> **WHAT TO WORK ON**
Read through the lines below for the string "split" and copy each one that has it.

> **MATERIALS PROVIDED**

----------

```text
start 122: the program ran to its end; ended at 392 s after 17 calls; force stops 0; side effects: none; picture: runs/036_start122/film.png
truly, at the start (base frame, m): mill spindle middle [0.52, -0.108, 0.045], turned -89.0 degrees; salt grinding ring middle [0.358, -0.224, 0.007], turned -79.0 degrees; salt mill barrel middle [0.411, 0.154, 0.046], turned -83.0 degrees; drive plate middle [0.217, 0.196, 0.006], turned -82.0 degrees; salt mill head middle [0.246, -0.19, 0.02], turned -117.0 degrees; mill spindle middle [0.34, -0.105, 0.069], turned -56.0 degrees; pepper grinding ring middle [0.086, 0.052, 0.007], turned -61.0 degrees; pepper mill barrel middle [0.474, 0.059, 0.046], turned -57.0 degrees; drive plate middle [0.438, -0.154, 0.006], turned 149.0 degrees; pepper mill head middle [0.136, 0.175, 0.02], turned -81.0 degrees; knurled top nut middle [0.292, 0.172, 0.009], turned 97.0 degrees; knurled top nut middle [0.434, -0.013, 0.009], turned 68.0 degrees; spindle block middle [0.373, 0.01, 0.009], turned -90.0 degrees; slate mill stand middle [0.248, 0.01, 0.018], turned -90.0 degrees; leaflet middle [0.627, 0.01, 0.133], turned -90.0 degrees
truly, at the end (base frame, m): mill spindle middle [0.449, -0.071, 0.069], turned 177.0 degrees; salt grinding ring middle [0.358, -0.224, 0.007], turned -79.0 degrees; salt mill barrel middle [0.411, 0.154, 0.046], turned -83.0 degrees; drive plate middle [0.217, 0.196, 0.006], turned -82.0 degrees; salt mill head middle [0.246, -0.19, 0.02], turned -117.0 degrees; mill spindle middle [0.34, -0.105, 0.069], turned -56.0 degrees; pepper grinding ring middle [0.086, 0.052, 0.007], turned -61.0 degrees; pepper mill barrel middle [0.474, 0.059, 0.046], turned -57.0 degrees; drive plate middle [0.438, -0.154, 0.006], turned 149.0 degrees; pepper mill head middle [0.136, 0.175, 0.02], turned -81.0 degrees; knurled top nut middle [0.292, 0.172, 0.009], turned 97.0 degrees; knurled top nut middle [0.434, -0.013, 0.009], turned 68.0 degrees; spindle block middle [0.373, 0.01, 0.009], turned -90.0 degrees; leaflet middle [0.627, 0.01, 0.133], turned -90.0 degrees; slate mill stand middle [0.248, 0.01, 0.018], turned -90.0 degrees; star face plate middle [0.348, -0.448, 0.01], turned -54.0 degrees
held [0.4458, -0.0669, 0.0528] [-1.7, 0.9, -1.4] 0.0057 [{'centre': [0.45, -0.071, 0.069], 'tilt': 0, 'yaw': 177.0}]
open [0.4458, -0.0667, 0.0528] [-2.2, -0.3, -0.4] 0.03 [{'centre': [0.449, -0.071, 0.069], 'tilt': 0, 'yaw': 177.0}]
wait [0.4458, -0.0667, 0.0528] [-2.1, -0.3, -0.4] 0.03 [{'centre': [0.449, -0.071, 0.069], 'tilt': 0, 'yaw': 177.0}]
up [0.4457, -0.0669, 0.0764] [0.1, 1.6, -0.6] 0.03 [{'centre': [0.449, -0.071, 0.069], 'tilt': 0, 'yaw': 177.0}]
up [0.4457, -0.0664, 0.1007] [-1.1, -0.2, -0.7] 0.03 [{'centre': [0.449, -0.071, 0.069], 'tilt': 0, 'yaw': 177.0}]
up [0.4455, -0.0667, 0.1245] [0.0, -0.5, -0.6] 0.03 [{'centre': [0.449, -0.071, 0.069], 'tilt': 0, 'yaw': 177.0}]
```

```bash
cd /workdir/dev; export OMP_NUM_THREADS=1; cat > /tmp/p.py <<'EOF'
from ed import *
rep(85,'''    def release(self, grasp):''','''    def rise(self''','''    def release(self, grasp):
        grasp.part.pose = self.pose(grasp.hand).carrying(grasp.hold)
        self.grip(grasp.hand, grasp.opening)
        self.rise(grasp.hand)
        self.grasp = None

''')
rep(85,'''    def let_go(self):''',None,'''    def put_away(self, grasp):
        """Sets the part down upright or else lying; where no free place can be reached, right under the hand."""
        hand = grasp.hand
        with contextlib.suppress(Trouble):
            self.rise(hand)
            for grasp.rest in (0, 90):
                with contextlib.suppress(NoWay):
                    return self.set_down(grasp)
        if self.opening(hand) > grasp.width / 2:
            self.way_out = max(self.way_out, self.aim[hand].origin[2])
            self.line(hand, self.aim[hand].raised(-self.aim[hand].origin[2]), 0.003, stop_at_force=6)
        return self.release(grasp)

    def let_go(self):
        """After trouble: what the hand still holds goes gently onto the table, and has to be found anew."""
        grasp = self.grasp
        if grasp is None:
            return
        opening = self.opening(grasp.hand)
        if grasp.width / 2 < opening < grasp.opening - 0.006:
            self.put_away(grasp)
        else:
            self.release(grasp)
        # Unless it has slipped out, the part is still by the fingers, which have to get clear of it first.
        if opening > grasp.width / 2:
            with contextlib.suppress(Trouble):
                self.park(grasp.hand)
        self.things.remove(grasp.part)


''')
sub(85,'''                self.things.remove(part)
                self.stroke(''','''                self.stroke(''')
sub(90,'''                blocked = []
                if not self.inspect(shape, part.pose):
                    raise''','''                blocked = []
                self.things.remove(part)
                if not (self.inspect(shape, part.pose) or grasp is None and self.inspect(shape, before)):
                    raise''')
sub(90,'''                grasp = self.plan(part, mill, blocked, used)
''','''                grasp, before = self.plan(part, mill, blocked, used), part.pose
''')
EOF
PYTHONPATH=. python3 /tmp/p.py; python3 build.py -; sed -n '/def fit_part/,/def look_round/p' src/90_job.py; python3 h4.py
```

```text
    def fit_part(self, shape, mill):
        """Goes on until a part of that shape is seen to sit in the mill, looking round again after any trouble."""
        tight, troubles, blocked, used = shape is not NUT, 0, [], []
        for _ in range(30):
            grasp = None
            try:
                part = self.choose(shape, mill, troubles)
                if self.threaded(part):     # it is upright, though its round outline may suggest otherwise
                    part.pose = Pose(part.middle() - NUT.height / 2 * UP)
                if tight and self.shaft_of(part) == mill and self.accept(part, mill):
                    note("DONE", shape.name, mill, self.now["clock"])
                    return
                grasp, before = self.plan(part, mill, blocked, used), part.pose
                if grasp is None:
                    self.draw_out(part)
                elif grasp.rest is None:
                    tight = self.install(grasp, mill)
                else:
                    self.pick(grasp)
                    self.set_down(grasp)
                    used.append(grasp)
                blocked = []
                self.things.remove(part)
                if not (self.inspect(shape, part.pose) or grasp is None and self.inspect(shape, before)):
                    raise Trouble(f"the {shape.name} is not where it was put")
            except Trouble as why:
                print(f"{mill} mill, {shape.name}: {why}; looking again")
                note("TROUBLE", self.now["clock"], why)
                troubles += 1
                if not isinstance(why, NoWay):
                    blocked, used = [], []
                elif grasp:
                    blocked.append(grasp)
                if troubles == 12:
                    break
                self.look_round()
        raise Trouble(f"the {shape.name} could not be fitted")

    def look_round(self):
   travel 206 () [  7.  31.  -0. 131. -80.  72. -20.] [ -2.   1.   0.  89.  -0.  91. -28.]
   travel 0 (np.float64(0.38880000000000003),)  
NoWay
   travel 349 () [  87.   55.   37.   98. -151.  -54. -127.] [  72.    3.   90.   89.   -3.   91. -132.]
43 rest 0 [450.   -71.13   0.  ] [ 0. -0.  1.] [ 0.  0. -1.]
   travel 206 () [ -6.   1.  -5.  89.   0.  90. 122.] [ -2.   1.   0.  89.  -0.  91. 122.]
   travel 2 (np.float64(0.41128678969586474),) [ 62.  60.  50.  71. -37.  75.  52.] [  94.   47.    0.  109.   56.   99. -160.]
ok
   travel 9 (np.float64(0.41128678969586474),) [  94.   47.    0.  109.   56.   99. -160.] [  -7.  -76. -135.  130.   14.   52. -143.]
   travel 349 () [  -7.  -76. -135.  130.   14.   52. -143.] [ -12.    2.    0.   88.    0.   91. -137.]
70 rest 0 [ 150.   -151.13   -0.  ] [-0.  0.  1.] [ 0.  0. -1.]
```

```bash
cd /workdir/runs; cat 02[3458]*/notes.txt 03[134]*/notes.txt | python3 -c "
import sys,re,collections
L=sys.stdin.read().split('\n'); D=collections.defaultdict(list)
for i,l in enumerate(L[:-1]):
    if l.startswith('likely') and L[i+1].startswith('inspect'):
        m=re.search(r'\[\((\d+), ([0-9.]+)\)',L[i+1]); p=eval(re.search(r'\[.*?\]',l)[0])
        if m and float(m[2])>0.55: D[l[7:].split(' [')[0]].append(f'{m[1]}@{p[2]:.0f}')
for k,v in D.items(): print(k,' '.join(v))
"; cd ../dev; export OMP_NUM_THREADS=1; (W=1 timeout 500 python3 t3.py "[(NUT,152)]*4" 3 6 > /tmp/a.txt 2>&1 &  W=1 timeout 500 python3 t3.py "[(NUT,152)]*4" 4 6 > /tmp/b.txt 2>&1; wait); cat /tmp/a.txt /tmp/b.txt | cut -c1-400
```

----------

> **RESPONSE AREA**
L=sys.stdin.read().split('\n'); D=collections.defaultdict(list)
        if m and float(m[2])>0.55: D[l[7:].split(' [')[0]].append(f'{m[1]}@{p[2]:.0f}')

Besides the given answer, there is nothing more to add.